New 2007 Poverty Guidelines Highlight Value of Minimum Wage Adjustment

The 2007 Federal Poverty Guidelines released yesterday highlight the importance to low-wage workers of adjusting the minimum wage for inflation each year, according to analysts at the Oregon Center for Public Policy (OCPP). New poverty guidelines for 2007 were published in the Federal Register yesterday.

“Each year as the cost of living increases, the poverty line is adjusted to reflect the increased costs faced by families struggling to pay for basic necessities,” said Michael Leachman, policy analyst at the OCPP. “Voters were right in 2002 when they recognized that the minimum wage should also be adjusted each year to reflect increases in the cost of living.”

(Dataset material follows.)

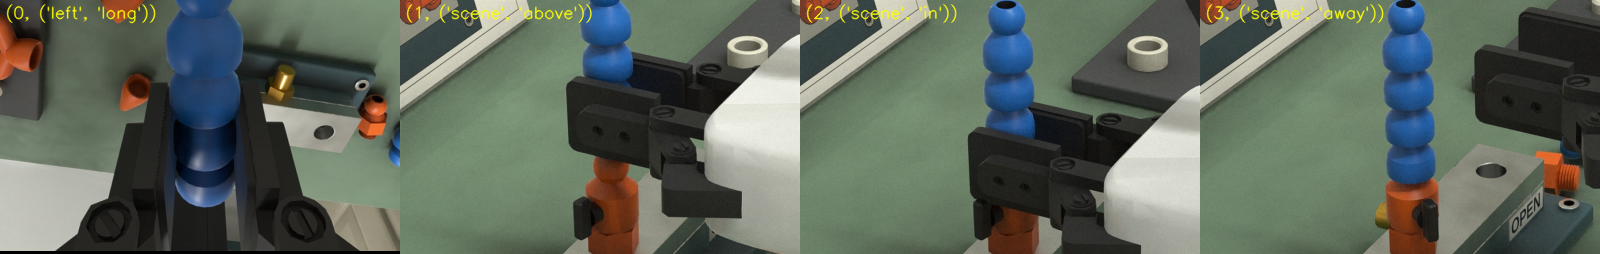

Following the 2002 ballot measure, the value of Oregon’s minimum wage was increased in 2003 and each year since has been adjusted for inflation. On January 1, 2007, Oregon’s minimum wage rose from $7.50 to $7.80 an hour.

Despite the annual adjustment, a minimum wage worker in Oregon supporting a three-person family by working full-time, year-round in 2007 will not escape poverty. Such a worker will earn $16,224 in 2007, $946 less than the poverty line for a family of three.

The poverty guidelines, sometimes referred to as the “federal poverty level,” define who is officially considered “poor.” State and federal agencies use the guidelines to determine eligibility for a range of programs, such as National School Lunch Program, Legal Services, Food Stamps, and the Oregon Health Plan. The guidelines are not used for the state’s cash assistance welfare program, called Temporary Assistance to Needy Families (TANF), or for determining eligibility for the federal or state earned income tax credits.

The Federal Poverty Guidelines are based on the size of the family and are applicable to the 48 contiguous states and the District of Columbia; the federal government sets different guidelines for Alaska and Hawaii. “The poor” are families with incomes at or below the poverty guidelines. While the term is not officially defined, “low income” often means families with incomes at or below 200 percent (twice) the poverty guidelines.

The Oregon Center for Public Policy is a non-partisan research institute that does in-depth research and analysis on budget, tax, and economic issues.